M. A. Beer and G. W. Hammett

APS DPP meeting, November 1997

The dynamics of small-scale fluctuation driven flows are of great interest for micro-instability driven turbulence, since nonlinear toroidal simulations have shown that these flows play an important role in the regulation of the turbulence and transport levels. The gyrofluid treatment of these flows was shown to be accurate for times shorter than a bounce time[1].Since the decorrelation times of the turbulence are generally shorter than a bounce time, our original hypothesis was that this description was adequate.

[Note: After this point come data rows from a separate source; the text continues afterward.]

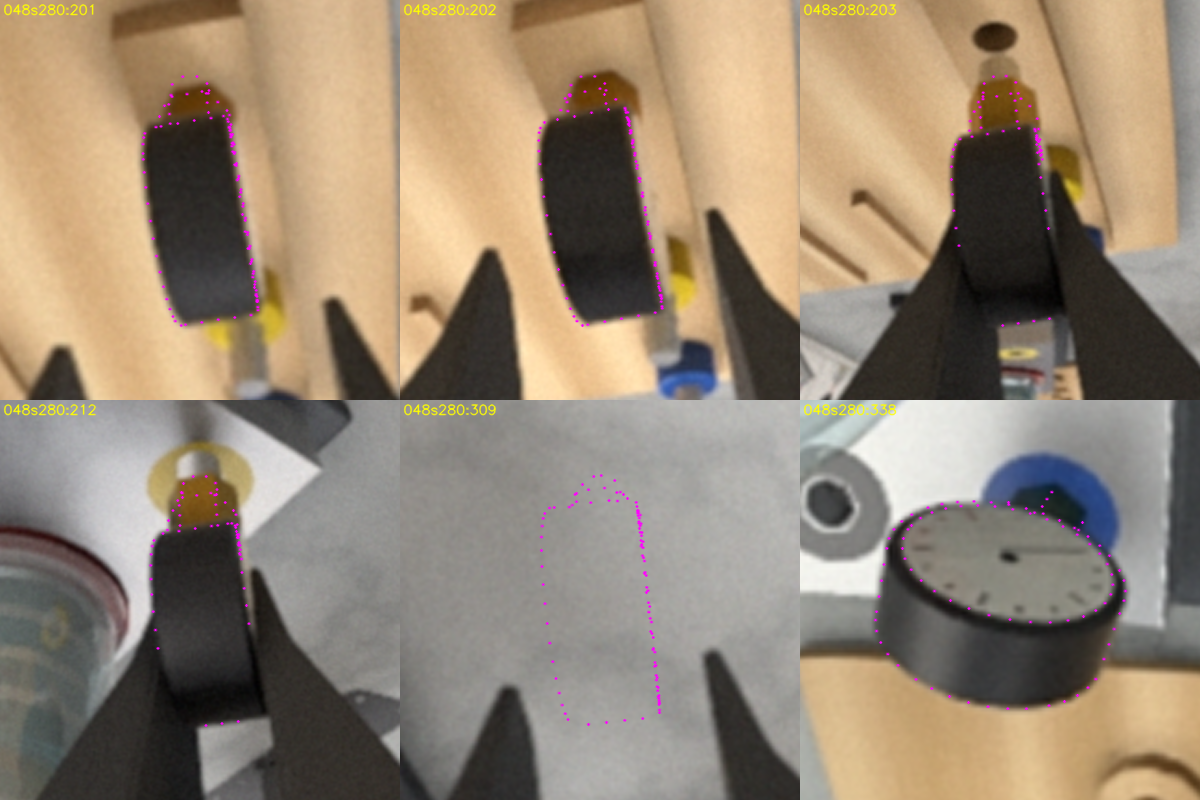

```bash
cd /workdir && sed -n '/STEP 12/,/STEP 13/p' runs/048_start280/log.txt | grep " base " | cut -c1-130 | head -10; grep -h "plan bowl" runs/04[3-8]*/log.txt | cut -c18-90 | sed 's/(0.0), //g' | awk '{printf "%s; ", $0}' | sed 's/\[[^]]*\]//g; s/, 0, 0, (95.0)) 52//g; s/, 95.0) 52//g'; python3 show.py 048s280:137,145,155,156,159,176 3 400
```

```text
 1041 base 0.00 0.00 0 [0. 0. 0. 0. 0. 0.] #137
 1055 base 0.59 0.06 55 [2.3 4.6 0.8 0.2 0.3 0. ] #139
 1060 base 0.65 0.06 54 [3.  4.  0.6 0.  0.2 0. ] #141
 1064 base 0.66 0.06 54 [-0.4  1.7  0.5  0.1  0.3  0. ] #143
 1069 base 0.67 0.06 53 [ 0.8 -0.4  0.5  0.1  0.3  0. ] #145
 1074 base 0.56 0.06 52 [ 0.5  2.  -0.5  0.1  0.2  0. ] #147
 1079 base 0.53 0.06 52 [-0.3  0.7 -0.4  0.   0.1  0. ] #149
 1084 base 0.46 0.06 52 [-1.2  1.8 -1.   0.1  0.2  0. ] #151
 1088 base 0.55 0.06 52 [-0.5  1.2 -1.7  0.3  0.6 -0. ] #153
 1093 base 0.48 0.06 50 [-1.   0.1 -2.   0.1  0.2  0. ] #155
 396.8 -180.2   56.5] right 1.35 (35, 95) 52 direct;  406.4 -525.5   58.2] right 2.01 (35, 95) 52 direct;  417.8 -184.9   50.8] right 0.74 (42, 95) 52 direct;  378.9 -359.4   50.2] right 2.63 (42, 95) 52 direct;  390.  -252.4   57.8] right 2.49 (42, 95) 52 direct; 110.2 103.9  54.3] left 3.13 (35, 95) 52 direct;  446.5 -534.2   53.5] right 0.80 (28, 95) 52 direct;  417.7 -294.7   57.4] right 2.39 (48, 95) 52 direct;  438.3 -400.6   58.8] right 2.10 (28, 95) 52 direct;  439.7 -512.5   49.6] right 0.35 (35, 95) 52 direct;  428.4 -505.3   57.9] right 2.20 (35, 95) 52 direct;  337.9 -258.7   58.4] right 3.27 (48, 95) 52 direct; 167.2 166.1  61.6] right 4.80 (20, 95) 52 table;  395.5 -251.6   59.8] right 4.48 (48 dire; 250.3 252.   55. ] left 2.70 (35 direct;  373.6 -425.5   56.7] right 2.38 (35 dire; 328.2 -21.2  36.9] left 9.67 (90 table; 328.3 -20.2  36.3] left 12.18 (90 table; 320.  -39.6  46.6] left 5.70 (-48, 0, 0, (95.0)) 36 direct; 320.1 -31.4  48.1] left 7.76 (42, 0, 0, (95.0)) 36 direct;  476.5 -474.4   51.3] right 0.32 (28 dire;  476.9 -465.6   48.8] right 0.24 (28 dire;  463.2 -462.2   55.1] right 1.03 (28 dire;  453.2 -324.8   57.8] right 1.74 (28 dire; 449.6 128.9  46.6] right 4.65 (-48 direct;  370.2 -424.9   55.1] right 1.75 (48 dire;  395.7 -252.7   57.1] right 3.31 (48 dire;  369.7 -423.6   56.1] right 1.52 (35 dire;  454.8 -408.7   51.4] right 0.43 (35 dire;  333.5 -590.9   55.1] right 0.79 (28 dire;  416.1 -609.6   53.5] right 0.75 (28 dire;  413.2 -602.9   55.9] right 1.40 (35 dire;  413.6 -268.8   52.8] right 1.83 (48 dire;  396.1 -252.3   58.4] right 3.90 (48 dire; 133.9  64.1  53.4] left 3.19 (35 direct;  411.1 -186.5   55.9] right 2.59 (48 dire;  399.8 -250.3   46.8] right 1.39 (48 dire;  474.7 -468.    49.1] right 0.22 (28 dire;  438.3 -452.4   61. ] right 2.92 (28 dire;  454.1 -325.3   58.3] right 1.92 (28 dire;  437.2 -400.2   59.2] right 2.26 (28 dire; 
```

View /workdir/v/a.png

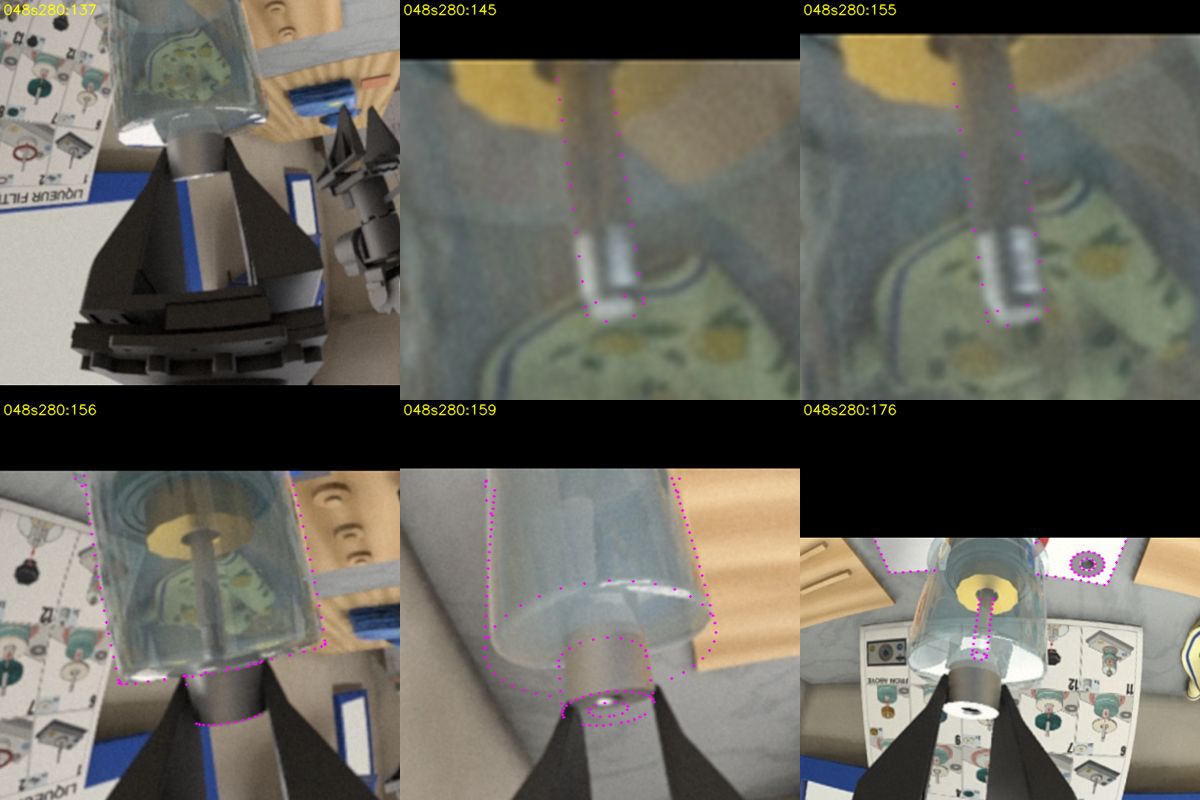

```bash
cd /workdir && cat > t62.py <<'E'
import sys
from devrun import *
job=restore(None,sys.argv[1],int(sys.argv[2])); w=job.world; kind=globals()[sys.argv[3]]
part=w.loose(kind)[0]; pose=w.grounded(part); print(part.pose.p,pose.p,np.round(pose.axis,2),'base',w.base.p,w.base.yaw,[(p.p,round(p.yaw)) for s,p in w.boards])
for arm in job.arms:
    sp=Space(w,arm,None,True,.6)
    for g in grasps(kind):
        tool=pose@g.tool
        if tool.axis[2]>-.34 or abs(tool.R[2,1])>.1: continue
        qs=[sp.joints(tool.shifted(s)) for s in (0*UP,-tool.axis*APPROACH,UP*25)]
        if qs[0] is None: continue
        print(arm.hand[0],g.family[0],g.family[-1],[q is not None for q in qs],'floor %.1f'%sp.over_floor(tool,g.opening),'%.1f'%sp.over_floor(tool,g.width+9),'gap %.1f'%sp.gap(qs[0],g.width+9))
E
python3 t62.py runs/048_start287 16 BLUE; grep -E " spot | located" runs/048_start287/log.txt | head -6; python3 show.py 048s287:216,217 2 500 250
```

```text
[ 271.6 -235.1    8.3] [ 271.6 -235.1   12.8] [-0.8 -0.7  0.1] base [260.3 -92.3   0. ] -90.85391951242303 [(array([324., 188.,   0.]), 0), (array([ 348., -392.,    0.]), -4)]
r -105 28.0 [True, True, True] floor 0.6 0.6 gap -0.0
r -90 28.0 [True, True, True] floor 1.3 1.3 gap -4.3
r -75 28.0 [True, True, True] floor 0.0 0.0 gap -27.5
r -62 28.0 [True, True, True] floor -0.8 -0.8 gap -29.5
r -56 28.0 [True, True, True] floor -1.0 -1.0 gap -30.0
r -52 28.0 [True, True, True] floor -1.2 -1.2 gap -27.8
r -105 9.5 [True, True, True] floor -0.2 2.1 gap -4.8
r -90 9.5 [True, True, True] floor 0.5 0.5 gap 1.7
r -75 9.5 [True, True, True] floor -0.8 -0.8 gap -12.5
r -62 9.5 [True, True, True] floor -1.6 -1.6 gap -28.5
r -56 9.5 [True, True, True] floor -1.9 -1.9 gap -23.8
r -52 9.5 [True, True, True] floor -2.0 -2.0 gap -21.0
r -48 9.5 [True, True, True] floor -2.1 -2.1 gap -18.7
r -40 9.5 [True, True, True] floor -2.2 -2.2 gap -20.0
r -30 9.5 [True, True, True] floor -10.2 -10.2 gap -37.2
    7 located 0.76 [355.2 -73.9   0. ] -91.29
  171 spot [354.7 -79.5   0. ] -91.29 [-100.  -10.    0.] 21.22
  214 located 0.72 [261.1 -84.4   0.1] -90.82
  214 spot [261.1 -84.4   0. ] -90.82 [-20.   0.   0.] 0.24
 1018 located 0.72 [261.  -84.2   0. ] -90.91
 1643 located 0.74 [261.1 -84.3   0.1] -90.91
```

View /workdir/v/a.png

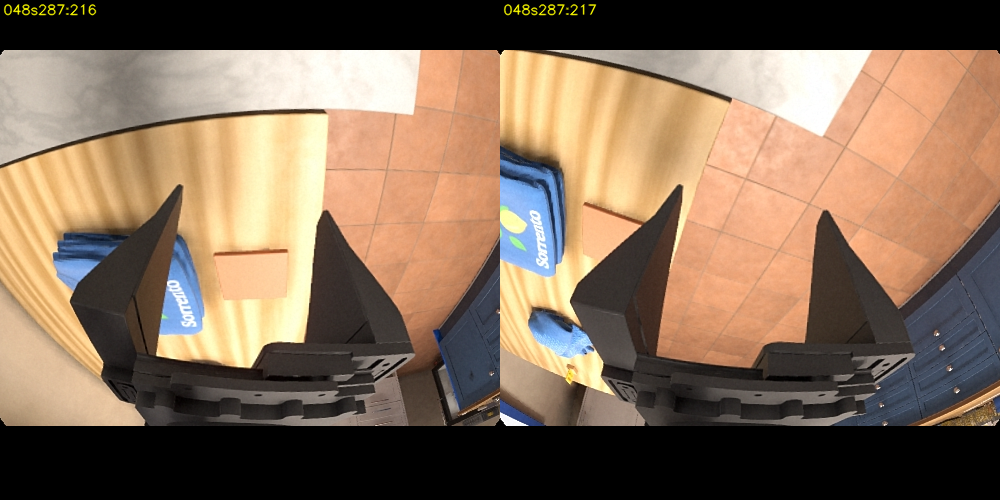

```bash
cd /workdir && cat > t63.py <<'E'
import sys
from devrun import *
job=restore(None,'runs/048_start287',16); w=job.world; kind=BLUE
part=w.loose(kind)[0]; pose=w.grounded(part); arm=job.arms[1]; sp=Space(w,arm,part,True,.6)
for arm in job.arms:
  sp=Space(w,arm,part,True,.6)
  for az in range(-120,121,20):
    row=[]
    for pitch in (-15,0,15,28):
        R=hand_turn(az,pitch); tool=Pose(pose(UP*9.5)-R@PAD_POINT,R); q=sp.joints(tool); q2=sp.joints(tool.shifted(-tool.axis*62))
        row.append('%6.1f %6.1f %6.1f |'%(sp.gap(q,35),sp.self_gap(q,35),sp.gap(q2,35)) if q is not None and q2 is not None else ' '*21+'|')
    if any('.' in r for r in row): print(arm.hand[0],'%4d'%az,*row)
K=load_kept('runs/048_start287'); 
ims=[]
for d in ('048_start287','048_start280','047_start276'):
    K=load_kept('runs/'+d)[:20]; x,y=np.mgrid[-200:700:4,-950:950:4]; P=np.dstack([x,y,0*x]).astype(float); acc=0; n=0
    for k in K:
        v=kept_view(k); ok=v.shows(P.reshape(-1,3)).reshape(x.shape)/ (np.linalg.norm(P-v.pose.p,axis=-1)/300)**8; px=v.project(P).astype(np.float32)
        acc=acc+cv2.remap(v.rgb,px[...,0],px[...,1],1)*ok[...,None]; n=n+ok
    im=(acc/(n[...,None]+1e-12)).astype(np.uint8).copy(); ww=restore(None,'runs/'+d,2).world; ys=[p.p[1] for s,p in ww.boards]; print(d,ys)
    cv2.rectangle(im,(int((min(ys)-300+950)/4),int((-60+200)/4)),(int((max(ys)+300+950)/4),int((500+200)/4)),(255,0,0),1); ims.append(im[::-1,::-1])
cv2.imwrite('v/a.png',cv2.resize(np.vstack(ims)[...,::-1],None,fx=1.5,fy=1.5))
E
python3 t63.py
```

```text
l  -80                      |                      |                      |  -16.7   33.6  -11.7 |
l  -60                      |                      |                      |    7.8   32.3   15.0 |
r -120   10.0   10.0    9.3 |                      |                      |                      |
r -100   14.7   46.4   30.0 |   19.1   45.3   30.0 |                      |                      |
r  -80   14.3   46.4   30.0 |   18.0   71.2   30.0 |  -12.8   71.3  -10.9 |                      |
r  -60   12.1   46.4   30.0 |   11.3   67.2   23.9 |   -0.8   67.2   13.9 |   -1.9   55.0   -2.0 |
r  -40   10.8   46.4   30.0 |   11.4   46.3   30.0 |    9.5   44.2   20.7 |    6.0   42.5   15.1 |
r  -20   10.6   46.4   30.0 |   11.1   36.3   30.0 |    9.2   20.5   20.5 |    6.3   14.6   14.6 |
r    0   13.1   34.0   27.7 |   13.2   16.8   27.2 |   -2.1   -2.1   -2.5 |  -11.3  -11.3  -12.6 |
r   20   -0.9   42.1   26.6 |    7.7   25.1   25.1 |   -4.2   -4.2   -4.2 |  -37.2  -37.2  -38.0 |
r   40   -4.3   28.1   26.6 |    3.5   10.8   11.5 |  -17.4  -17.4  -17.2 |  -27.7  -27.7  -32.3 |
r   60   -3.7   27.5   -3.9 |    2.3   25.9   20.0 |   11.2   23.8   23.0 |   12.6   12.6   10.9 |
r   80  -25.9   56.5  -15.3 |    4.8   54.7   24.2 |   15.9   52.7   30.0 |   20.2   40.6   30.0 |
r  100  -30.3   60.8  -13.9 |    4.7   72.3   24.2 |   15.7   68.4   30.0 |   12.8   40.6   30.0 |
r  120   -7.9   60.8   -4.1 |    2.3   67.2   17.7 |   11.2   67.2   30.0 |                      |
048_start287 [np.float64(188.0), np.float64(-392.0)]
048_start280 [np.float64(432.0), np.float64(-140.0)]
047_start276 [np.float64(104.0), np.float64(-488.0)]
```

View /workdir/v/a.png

Recent work[2] pointed out possible problems with this hypothesis, emphasizing the existence of a linearly undamped component of the flow which could build up in time and lower the final turbulence level. While our original gyrofluid model reproduces some aspects of the linear flow, there are differences between the long time gyrofluid and kinetic linear results in some cases. On the other hand, if the long time behavior of these flows is dominated by nonlinear damping (which seems reasonable), then the existing nonlinear gyrofluid simulations may be sufficiently accurate. We test these possibilities by modifying the gyrofluid description of these flows and diagnosing the flow evolution in nonlinear simulations.

1. Beer, M. A., Ph. D. thesis, Princeton University (1995).

2. Hinton, F. L., Rosenbluth, M. N., and Waltz, R. E., Sherwood (1997).